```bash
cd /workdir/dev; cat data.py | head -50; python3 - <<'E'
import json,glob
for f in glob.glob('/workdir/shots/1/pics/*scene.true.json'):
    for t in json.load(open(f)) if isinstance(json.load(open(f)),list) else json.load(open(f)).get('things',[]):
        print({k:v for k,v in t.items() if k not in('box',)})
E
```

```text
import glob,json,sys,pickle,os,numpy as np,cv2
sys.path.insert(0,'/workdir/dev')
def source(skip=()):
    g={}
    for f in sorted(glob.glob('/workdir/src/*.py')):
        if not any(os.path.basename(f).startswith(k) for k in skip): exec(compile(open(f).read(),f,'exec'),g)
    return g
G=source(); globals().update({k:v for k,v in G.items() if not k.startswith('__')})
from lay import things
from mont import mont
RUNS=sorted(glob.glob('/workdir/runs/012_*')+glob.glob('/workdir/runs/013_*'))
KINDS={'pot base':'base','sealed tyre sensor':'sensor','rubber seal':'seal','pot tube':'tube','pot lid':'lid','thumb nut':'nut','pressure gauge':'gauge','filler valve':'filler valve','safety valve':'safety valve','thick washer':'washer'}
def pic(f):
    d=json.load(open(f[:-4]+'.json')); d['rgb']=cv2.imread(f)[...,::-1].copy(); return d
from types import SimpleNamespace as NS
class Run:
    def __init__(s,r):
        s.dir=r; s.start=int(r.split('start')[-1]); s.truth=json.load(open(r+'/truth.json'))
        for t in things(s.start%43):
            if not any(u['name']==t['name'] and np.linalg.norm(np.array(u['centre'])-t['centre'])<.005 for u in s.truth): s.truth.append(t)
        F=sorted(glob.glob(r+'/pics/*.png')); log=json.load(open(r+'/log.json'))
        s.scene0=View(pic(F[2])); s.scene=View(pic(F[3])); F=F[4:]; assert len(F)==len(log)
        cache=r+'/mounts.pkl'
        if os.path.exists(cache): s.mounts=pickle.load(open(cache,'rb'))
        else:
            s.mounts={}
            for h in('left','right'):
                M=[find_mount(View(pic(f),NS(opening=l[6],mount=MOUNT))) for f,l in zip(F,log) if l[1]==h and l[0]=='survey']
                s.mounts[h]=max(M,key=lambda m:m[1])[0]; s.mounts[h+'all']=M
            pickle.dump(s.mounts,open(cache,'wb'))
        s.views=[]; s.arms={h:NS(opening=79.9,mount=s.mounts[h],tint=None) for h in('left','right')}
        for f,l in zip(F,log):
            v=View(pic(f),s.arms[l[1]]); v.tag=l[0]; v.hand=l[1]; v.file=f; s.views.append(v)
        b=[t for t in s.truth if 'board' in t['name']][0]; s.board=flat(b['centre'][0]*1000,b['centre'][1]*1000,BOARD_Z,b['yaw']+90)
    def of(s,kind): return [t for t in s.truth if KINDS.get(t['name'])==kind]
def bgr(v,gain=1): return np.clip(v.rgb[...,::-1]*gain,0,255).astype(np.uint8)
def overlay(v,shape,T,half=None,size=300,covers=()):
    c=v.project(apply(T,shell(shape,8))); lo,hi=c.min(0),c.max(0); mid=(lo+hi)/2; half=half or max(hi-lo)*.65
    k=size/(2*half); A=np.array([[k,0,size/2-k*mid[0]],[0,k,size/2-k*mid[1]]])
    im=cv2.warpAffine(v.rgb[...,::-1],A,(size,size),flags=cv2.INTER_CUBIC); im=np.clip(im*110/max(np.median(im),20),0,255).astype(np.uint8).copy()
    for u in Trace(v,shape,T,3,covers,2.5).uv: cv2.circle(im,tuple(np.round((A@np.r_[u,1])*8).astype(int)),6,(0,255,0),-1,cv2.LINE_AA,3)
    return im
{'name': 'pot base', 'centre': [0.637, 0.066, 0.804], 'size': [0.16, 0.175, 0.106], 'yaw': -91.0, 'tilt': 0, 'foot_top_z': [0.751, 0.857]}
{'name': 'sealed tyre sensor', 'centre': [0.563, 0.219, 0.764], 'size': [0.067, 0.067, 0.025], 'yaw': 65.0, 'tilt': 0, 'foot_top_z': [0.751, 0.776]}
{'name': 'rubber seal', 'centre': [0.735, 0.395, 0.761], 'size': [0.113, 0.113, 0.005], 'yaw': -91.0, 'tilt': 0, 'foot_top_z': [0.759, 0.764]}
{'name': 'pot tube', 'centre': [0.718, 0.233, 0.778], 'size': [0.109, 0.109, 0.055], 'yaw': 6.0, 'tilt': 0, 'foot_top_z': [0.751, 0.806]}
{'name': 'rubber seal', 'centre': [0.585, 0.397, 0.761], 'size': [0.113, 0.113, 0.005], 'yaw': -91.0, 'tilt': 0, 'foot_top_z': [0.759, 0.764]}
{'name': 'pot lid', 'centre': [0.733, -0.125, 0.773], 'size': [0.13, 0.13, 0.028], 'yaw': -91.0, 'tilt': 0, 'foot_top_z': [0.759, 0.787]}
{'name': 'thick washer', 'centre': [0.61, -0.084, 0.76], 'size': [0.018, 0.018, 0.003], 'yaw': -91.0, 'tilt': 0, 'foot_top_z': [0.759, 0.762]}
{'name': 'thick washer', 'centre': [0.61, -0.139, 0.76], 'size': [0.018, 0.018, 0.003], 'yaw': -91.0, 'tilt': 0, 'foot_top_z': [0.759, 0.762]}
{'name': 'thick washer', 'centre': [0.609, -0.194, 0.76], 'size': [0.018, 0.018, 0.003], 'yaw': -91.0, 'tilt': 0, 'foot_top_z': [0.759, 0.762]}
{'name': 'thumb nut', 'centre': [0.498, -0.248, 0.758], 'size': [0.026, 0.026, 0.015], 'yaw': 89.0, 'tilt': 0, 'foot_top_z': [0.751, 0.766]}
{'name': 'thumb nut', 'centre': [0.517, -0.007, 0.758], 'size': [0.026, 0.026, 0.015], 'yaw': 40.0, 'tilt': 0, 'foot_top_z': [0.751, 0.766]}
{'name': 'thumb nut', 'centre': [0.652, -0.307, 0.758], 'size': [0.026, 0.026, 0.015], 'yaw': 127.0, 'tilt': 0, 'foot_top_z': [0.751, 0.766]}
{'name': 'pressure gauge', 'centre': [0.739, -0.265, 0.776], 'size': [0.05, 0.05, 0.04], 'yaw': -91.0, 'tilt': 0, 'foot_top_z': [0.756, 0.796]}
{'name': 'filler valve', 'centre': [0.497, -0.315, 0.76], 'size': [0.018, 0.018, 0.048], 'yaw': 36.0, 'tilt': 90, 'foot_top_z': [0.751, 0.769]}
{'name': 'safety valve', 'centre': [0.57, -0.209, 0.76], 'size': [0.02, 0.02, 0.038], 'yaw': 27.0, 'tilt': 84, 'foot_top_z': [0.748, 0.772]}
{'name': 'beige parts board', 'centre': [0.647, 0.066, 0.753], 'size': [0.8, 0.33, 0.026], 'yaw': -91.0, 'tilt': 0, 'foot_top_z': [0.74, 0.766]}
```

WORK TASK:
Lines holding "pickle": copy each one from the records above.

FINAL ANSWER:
import glob,json,sys,pickle,os,numpy as np,cv2
        if os.path.exists(cache): s.mounts=pickle.load(open(cache,'rb'))
            pickle.dump(s.mounts,open(cache,'wb'))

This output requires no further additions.